There was no breathing through this nausea. I tried to get up and swing my head to the toilet, but the result was a very art deco-ish swirl of vomit that coated the side of the stall and the wall behind the toilet. I could only think to pray that a.) there was no one else in the bathroom and 2.) that I did not have diarrhea or vomit dripping from my clothes. 

Thanking my lucky stars that my clothes had been spared attack, I got some wet paper towels and cleaned up what I could, though the result was no where near "clean." I left washed up as best I could, went out to alert the school staff that cleanup was needed in stall #1 and prayed that my ride was ready to leave. Thankfully, she was. 

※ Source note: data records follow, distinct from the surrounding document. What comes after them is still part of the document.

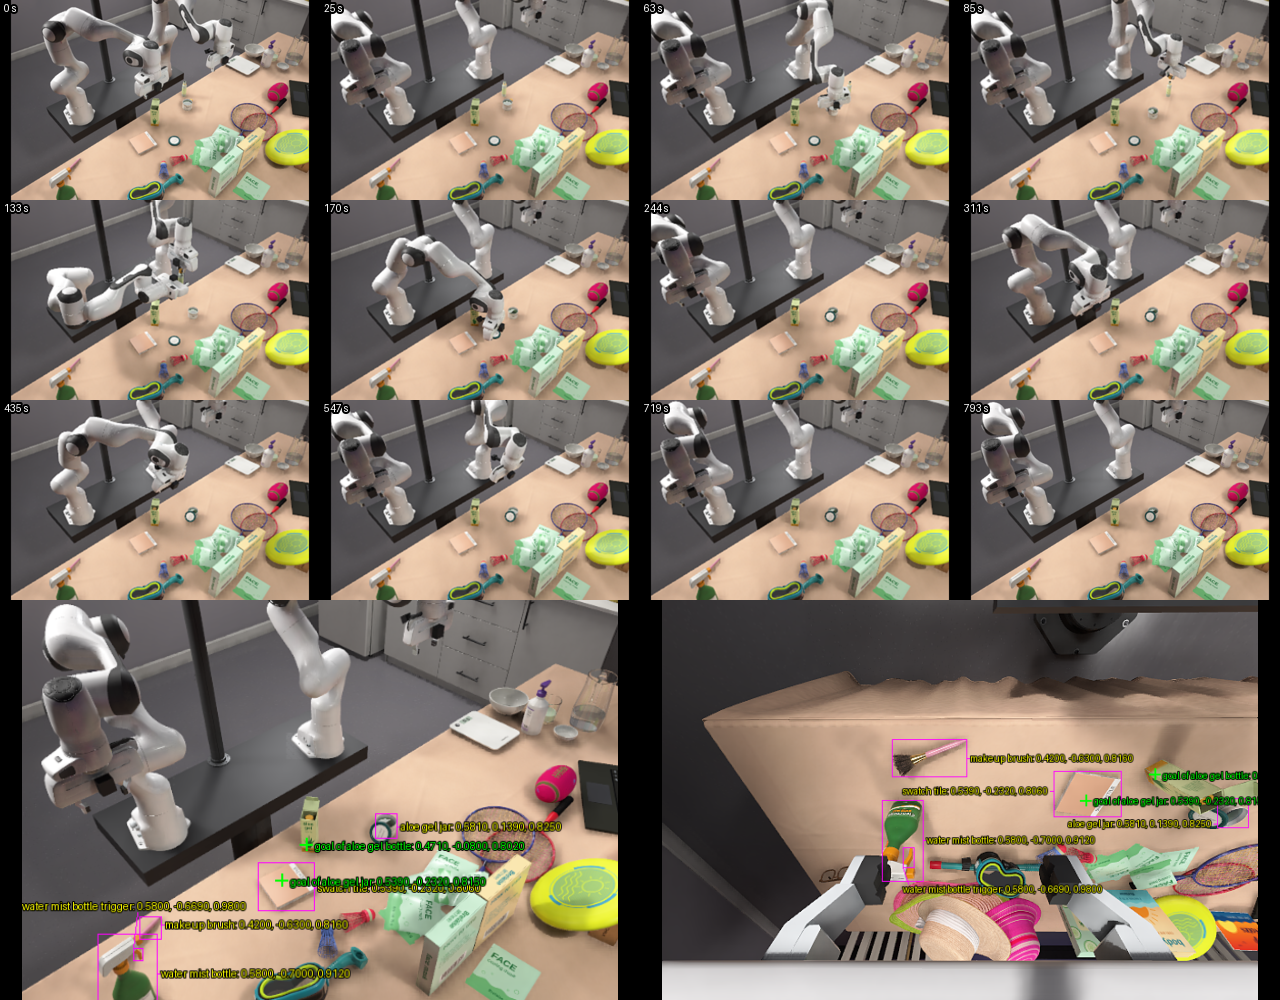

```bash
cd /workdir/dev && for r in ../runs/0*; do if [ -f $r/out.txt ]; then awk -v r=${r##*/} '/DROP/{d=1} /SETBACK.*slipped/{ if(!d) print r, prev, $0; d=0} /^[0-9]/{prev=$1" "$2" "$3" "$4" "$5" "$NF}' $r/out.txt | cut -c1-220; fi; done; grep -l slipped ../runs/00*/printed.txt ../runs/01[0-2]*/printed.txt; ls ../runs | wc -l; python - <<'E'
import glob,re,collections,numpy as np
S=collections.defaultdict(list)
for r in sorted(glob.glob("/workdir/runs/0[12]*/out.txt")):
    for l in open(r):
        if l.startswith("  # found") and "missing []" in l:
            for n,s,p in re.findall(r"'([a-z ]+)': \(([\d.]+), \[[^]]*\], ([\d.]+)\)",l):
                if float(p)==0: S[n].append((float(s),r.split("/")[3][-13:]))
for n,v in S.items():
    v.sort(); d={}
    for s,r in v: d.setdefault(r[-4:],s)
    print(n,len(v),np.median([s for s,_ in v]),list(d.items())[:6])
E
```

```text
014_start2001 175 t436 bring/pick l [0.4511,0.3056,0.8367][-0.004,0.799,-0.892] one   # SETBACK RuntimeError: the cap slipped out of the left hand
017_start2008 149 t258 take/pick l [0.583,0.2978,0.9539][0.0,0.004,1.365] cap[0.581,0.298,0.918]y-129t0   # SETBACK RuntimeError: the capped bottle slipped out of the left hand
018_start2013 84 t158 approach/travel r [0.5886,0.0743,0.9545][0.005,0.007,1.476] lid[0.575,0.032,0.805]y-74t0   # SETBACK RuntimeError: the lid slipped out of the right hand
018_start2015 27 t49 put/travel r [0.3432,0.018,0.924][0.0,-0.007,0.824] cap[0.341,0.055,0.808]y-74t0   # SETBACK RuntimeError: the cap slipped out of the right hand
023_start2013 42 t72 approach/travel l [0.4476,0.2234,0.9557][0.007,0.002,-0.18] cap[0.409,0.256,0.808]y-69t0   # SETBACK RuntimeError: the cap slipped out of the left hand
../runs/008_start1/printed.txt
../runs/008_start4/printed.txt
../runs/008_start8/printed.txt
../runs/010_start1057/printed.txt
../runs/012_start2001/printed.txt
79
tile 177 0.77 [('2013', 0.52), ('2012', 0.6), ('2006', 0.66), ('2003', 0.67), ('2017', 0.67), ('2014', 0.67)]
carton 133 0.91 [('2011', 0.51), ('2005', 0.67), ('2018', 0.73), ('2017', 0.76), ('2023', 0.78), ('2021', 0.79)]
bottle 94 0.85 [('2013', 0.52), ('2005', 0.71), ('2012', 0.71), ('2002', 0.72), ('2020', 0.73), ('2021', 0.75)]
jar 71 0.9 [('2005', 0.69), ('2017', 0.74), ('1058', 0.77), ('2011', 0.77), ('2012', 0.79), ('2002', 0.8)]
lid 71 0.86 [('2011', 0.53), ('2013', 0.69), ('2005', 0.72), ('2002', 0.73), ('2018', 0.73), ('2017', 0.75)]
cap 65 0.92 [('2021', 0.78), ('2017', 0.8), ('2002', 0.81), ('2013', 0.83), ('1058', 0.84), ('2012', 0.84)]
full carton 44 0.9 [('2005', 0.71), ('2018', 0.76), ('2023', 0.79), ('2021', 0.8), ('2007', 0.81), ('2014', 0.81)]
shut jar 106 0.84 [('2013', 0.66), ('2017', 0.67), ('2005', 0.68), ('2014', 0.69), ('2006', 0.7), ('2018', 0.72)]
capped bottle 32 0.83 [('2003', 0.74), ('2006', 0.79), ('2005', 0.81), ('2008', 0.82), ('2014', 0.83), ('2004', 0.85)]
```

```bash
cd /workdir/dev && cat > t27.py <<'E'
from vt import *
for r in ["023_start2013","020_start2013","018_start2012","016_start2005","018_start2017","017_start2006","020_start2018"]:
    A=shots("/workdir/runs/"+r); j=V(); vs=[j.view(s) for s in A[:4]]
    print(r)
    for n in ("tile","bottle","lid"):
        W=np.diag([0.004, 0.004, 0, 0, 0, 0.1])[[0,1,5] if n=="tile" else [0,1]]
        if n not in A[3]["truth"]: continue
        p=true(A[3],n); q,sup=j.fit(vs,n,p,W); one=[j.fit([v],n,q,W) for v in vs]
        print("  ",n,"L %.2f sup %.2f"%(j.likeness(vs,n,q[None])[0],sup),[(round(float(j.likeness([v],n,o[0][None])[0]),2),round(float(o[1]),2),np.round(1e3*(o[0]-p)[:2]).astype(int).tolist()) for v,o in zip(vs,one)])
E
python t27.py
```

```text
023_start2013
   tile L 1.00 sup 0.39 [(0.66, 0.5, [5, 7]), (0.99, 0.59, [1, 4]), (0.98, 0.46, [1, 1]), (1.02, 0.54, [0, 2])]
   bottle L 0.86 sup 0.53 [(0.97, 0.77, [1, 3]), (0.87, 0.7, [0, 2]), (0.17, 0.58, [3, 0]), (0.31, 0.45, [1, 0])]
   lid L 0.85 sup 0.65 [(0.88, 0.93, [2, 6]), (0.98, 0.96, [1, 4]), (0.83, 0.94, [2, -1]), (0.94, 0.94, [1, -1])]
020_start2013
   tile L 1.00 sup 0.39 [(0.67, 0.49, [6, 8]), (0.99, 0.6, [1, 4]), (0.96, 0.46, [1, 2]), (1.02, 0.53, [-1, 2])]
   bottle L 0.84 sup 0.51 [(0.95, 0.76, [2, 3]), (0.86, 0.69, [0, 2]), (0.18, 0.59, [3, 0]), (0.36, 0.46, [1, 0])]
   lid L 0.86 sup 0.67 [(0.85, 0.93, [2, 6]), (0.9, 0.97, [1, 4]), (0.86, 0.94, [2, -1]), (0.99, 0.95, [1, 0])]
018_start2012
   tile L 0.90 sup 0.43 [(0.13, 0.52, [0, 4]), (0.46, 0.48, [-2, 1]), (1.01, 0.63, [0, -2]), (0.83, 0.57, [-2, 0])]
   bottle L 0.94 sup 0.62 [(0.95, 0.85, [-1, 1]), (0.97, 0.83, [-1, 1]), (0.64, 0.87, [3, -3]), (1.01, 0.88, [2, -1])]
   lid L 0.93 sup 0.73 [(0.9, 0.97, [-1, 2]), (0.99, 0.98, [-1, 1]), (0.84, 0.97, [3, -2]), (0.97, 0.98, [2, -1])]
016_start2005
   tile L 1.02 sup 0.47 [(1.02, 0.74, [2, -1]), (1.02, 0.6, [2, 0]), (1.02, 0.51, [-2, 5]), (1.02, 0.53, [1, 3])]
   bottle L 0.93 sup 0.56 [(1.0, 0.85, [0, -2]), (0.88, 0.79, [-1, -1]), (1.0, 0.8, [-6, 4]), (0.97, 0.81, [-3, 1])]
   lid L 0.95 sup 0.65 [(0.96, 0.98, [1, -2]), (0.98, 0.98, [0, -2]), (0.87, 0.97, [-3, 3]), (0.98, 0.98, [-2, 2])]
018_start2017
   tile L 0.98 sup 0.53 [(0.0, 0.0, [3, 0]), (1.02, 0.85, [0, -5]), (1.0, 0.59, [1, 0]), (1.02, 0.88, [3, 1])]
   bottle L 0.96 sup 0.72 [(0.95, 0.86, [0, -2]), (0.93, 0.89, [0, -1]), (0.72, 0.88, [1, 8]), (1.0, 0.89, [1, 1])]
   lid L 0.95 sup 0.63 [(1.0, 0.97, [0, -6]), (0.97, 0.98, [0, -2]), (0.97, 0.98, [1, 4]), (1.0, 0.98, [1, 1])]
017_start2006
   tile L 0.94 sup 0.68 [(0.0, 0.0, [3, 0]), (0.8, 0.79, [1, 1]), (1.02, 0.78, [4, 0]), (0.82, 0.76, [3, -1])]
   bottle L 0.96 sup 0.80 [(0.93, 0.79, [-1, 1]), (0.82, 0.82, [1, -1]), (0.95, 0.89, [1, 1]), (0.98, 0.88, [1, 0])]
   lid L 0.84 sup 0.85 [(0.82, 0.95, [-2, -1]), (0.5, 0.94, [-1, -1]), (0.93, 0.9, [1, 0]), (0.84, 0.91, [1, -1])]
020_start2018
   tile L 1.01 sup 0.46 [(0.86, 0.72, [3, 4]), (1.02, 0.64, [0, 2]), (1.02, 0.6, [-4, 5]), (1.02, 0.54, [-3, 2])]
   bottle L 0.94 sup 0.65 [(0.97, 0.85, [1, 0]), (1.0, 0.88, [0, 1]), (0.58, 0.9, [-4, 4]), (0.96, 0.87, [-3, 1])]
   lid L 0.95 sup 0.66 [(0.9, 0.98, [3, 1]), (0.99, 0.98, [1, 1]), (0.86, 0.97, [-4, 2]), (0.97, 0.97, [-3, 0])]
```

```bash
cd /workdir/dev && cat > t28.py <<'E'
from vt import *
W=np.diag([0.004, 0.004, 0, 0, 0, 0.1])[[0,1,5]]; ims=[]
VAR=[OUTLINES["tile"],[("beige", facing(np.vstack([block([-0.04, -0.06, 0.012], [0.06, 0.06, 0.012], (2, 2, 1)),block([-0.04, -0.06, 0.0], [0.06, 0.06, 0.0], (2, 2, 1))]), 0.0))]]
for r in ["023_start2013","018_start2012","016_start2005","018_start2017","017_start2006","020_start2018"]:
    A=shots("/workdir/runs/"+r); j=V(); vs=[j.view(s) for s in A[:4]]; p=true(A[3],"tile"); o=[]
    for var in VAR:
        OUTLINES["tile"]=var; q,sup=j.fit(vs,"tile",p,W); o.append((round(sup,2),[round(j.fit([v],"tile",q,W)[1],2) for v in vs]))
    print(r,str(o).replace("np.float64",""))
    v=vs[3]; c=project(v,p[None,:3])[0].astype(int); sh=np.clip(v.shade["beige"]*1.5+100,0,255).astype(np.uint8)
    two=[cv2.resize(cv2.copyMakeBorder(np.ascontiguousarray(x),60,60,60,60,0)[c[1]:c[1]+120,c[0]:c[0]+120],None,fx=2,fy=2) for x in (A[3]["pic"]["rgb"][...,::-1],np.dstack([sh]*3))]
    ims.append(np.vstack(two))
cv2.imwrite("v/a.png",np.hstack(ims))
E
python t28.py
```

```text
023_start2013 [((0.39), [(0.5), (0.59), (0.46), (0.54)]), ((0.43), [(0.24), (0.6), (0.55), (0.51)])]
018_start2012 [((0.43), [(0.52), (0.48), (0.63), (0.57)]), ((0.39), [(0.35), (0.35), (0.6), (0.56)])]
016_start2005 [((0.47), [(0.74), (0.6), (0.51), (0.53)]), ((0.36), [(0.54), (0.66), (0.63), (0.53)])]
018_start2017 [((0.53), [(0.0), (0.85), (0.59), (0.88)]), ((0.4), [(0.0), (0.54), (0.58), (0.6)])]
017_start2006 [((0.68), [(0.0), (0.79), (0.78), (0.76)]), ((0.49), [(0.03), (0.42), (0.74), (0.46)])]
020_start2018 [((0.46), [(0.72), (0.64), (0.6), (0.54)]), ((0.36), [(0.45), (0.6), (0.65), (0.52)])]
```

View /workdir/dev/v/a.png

I worried about getting sick again on the way home. I didn't mention anything to my friend, feeling bad that I was going to be placing my germy self in her car for the next 20 minutes. Instead I tried to make conversation and was silently thankful that my friend is a nurse, in case something unspeakable did happen.

I got home, dropped everything and took myself straight to bed. Which is where I stayed for about 3-1/2 minutes before I was assaulting our own toilet. And that's how it went for the next several hours. Time was a blur. I couldn't fall asleep, but I couldn't read or use my phone. I don't believe I have ever been that deliriously sick in my life. Eventually, I gave up trudging back to bed after getting sick and instead laid on the bathroom floor. 

By 1:00am, the torrent of bodily fluids appeared to be over. I awoke this morning feeling like I'd been run over by a garbage truck with a head that felt like it was in a vise. I called in sick to work and spent the rest of the day sleeping with intermittent periods of answering emails from work. 

And now, 24 hours later, I'm bravely attempting a baked potato, watching Cinderella on DVD, and sharing this story that you probably wish you hadn't read.